Cuando llegaron a la casa, encontraron a su madre y a Fátima esperándoles en la sala con gesto de preocupación. Su madre se dirigió con paso raudo hacia Laila y suspiró tranquila al comprobar que su hija no había sufrido violencia alguna; luego sonrió a su hijo y les invitó a pasar a la mesa.
Laila se excusó diciendo que estaba cansada y que al día siguiente debía madrugar porque daba su primera clase a las ocho. Mohamed hizo caso omiso de su hermana y se dirigió a la sala donde Fátima ya había dispuesto la cena.
Comió en silencio, solo, mientras su esposa le servía con la cabeza baja.
La observó de reojo y pensó que seguía sin encontrarle ningún atractivo, a pesar de que se había acostado con ella en un par de ocasiones con el único objetivo de que no pudiera quejarse a sus parientes de que su marido no la había tomado. Hasan no le habría perdonado esa afrenta.
La chilaba ocultaba las formas de Fátima, pero él sabía que el cuerpo de su esposa no era atractivo, y que el cabello, cubierto por el hiyab , era de un anodino color castaño oscuro y de tacto áspero.
Tendría que volver a acostarse con Fátima y para ello guardaba en un cajón una tabaquera llena de hachís. Sólo con la cabeza repleta de brumas se sentía capaz de hacerlo. Esperaba que Fátima se quedara embarazada y con esa excusa alejarse de ella durante algún tiempo, pero hasta el momento no adivinaba en ella ningún síntoma que pudiera anunciarle que había concebido un hijo.

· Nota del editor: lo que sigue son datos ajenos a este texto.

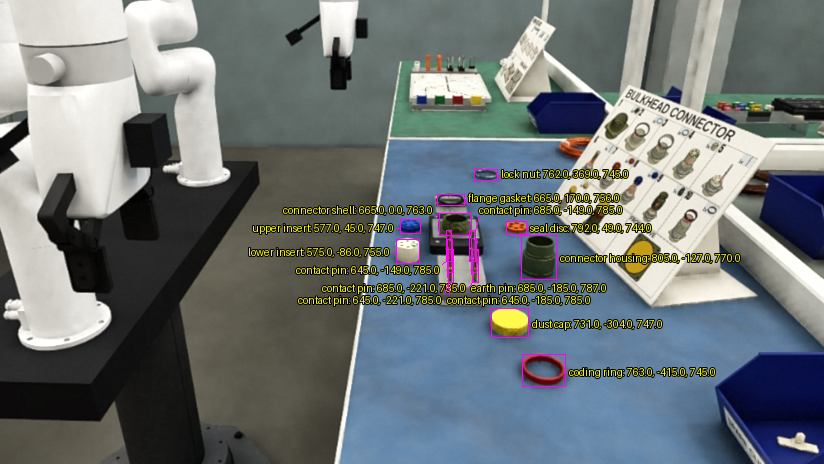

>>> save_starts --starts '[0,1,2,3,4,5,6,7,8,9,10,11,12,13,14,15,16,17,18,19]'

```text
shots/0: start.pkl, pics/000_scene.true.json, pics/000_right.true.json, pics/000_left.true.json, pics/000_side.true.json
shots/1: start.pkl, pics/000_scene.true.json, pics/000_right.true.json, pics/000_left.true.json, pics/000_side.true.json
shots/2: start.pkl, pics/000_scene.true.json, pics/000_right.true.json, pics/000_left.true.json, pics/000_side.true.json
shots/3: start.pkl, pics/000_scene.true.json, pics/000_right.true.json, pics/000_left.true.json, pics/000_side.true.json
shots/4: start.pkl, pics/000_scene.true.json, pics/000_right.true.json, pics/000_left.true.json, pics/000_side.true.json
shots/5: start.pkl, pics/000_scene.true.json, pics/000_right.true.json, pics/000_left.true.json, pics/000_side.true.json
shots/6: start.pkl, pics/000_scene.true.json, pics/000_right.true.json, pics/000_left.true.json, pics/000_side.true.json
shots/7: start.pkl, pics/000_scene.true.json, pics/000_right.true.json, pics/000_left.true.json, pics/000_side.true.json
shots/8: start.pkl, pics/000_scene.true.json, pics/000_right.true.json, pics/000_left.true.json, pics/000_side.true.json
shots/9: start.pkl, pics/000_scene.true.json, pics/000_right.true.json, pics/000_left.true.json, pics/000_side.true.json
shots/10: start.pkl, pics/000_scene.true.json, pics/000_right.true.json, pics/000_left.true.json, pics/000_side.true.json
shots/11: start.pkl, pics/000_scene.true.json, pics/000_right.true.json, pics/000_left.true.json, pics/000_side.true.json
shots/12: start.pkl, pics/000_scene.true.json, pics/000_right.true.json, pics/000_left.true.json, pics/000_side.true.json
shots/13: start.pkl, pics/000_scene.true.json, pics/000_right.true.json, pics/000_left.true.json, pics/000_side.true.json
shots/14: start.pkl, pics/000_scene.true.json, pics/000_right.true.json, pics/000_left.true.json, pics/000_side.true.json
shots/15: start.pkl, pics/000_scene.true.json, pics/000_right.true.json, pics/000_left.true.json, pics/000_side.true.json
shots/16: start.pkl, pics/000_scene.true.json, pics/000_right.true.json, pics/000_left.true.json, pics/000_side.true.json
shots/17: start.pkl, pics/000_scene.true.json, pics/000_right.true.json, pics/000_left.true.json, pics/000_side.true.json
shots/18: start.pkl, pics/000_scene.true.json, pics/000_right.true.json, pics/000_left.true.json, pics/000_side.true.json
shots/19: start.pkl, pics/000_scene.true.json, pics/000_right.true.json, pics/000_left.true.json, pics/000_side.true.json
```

Estaba terminando de comer una granada cuando su madre entró en la sala y se sentó frente a él.
– Esta tarde ha venido Ali preguntando por ti.
– ¿Y qué ha dicho?
– Que volverá mañana. Hijo, no me gusta tu amigo. -Pues que yo sepa eres amiga de su madre, o al menos lo erais cuando íbamos al colegio.
– Desgraciadamente su madre no está aquí. Pero no es su familia quien me importa; me importas tú y no quiero que te metas en líos. Sí vas con Alí terminarás mal.
– ¿Por qué?
– Anda con gente peligrosa, no son como nosotros.
– ¿Y cómo somos nosotros?
– Tú has cambiado. No sé qué han hecho contigo en Frankfurt y en Pakistán, pero no eres el mismo.
– Soy un hombre, madre.
– Sí, un hombre al que temo que otros manejen como si fuera un chiquillo.
– ¿Manejarme? -El tono de voz Mohamed se había elevado y en su mirada se reflejaba ira contenida-. Soy un hombre, madre. Un hombre con una familia y el deseo de hacer de este mundo un lugar mejor, donde los musulmanes no seamos ciudadanos de segunda, donde se nos trate con respeto. Debemos castigar a los infieles y eso haremos. Dios nos recompensará por ello.
– ¿Y quién ha dicho que tengamos que castigar a nadie? ¿Por qué no somos capaces de vivir los unos con los otros en paz? La Tierra es de todos, hay sitio para todos. Dejemos que cada cual rece a Dios como le hayan enseñado de niño.
– ¡Madre, cómo puedes hablar así!
– Porque soy vieja y he visto demasiado sufrimiento a mi alrededor.
– Nadie te hará daño, confía en mí.
– No temo por mí sino por ti. Aléjate de Ali.
– ¿Qué te preocupa de Ali?
– Anda con los peores de nuestra gente, con hombres que destilan odio. Le manejan como a un títere, lo mismo que querrán hacer contigo. Te dirán que eres un muyahid , que tienes que cumplir una misión sagrada, pero será mentira, sólo querrán que mueras por ellos.
– Cualquier madre se sentiría orgullosa de que su hijo se convirtiera en mártir.
– Yo, Mohamed, me conformo con que estés vivo. No quiero más.
– ¡No hablas como una buena musulmana! ¿Es que no te das cuenta de lo que sucede en el mundo?